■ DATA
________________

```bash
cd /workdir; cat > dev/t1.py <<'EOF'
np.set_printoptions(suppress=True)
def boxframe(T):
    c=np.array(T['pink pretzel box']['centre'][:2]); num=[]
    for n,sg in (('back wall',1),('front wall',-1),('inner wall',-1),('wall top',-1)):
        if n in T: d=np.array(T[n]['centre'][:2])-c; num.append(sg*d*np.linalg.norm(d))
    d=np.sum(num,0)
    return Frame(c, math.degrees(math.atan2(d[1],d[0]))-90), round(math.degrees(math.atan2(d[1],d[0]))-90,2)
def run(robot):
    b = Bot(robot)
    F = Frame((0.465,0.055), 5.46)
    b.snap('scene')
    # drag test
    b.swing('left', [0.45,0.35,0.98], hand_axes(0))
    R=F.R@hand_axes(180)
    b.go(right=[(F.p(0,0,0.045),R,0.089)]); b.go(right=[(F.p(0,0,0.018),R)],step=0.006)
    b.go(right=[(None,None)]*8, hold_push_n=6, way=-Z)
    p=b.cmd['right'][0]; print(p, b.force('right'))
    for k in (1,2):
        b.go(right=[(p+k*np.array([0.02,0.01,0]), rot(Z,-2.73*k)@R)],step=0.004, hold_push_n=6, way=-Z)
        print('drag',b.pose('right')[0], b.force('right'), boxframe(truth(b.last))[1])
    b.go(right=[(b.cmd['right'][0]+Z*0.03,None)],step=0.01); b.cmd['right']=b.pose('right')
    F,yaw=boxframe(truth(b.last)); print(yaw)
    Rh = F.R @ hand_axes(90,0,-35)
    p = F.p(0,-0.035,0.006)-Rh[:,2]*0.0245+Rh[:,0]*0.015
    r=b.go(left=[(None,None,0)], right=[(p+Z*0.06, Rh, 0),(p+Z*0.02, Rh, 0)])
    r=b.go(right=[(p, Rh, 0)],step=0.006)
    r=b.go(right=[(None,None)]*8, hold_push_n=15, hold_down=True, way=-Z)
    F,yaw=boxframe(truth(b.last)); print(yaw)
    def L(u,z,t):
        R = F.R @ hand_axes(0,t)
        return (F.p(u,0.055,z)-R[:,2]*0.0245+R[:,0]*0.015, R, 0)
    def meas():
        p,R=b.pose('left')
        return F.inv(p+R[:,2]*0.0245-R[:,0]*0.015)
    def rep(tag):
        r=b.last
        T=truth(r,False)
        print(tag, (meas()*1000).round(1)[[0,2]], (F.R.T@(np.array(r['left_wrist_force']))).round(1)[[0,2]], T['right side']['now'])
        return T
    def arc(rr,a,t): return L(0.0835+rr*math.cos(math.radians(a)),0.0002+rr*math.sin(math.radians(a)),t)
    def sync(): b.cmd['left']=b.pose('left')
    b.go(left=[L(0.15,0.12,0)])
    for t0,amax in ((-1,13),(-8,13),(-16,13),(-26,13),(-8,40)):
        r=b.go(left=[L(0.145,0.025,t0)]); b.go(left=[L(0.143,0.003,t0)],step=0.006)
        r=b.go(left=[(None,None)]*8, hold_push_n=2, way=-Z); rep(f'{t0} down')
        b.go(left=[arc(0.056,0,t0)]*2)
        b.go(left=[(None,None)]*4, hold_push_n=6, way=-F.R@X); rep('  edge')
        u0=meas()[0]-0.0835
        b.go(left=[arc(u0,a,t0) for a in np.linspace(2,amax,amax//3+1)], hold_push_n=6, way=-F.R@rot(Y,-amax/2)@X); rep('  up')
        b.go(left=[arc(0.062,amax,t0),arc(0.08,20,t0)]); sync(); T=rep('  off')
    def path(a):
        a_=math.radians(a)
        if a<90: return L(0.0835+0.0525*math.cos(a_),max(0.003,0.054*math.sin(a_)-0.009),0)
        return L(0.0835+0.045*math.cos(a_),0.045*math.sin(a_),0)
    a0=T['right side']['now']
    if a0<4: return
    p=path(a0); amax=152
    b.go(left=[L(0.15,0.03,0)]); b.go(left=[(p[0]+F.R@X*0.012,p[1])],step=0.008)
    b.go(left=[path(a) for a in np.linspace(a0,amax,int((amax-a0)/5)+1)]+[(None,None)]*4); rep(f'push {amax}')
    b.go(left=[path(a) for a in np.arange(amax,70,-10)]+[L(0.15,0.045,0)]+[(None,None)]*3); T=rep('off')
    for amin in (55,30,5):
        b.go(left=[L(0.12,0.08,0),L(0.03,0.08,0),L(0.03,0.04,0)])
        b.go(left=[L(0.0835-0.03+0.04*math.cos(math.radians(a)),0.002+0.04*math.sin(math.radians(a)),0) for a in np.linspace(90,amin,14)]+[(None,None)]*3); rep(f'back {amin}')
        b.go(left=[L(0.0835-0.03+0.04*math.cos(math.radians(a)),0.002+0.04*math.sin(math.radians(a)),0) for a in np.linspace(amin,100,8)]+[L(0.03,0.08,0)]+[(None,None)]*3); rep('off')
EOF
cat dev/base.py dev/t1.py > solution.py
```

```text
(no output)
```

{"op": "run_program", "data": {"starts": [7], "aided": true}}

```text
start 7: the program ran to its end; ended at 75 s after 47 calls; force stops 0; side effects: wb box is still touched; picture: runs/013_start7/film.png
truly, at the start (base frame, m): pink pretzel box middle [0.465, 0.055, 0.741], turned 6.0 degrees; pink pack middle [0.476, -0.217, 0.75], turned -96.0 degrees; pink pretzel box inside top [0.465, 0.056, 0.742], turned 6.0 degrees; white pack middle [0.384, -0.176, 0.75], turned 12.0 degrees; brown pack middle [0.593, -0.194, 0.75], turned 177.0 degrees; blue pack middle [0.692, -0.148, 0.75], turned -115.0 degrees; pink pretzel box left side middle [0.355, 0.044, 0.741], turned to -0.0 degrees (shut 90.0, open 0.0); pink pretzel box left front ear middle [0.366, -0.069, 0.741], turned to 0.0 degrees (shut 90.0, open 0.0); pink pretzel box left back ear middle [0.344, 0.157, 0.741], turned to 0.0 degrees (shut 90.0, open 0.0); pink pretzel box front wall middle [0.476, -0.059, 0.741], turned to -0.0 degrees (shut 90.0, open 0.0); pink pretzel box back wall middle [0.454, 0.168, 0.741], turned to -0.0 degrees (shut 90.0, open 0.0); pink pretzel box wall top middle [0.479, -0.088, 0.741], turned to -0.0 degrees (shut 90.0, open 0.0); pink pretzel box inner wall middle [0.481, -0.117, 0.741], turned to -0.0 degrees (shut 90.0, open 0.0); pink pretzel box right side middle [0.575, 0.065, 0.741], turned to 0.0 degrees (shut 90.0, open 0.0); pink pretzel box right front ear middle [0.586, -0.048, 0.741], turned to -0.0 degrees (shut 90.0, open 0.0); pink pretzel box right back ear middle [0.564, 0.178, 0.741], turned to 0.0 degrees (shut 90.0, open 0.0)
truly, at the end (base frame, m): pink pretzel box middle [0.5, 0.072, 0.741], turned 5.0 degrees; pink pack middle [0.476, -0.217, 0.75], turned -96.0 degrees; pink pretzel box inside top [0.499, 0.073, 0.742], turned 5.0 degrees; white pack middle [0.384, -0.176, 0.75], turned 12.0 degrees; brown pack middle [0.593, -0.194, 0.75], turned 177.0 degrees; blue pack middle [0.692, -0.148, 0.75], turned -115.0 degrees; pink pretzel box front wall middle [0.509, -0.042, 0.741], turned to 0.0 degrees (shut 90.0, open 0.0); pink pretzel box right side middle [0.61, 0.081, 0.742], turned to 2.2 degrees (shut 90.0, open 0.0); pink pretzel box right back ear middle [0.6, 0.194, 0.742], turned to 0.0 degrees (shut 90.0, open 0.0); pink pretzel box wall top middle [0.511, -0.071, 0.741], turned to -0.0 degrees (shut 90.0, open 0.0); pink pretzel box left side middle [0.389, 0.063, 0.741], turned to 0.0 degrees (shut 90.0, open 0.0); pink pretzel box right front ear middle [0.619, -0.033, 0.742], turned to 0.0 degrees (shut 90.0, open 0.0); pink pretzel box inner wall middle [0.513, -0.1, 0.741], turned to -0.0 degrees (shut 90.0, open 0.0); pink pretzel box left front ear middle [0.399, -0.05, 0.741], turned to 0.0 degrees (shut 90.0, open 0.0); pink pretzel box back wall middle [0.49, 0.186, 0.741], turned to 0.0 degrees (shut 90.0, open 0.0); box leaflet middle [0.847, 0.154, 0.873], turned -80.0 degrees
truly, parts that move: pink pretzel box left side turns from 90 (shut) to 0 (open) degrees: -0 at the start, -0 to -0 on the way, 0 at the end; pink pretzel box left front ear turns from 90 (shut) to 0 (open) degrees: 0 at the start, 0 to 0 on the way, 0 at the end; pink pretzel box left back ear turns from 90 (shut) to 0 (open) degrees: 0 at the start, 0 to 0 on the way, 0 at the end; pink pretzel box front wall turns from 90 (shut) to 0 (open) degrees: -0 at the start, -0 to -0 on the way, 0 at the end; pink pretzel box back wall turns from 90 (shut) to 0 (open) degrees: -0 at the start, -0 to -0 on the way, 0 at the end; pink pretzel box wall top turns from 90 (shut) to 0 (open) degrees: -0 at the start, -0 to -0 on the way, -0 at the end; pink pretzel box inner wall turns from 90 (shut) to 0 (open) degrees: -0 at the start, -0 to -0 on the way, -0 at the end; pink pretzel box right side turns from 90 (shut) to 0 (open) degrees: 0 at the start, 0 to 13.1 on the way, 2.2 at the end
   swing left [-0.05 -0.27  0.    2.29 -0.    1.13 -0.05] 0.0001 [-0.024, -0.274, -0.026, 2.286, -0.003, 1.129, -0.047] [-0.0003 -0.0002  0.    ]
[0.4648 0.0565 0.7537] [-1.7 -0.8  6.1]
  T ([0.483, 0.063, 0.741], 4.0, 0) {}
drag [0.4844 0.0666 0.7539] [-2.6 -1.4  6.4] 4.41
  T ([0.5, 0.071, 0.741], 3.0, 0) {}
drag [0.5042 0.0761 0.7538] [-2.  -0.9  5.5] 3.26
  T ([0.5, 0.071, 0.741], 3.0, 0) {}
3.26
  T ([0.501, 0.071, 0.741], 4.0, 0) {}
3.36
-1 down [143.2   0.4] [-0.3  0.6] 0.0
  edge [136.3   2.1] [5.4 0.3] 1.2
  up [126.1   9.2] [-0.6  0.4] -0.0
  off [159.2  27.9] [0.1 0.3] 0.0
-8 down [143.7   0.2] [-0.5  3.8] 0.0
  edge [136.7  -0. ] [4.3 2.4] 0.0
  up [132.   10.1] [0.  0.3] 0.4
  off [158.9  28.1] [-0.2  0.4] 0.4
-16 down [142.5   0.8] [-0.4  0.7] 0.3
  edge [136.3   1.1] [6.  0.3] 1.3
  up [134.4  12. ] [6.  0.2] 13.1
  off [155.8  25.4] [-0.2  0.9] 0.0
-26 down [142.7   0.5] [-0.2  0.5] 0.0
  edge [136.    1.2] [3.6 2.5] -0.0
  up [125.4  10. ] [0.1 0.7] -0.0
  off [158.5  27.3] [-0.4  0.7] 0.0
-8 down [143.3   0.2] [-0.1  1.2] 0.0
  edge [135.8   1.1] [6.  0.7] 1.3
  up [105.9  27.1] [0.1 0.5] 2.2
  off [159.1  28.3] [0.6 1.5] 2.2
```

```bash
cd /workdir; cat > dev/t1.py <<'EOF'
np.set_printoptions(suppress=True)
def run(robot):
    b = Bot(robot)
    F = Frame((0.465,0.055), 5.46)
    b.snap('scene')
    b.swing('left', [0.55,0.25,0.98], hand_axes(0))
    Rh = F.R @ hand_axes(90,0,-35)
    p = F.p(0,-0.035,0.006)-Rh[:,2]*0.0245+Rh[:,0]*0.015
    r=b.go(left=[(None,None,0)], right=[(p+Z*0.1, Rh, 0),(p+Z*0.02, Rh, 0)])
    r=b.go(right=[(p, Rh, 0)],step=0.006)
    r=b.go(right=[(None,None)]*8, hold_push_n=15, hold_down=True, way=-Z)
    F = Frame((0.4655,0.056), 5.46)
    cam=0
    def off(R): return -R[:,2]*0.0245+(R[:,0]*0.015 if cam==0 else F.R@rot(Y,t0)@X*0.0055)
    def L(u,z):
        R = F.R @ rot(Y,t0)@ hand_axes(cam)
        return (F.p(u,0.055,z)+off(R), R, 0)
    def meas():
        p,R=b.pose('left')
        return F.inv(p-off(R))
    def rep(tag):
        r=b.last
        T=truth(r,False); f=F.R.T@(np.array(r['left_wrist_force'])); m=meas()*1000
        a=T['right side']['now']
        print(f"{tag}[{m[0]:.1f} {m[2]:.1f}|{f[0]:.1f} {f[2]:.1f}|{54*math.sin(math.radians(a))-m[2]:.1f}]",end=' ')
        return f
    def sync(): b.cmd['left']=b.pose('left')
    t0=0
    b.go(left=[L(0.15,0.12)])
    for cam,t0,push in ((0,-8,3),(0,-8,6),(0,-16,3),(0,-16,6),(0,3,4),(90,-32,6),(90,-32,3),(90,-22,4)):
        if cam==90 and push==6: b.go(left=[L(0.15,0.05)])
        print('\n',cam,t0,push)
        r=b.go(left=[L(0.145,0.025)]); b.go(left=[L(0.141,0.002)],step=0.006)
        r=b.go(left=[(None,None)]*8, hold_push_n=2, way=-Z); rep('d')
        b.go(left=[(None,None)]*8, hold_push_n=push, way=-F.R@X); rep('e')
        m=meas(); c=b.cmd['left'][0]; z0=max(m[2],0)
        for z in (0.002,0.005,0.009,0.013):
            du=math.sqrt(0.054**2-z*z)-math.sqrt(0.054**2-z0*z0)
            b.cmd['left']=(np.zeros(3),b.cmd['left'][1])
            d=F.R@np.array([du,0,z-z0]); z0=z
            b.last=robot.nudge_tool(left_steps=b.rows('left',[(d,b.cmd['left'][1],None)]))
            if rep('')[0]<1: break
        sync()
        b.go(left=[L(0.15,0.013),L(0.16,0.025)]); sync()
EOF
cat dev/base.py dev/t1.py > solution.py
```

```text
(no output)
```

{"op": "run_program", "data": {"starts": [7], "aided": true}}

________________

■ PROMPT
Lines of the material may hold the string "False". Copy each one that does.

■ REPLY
        T=truth(r,False)
        T=truth(r,False); f=F.R.T@(np.array(r['left_wrist_force'])); m=meas()*1000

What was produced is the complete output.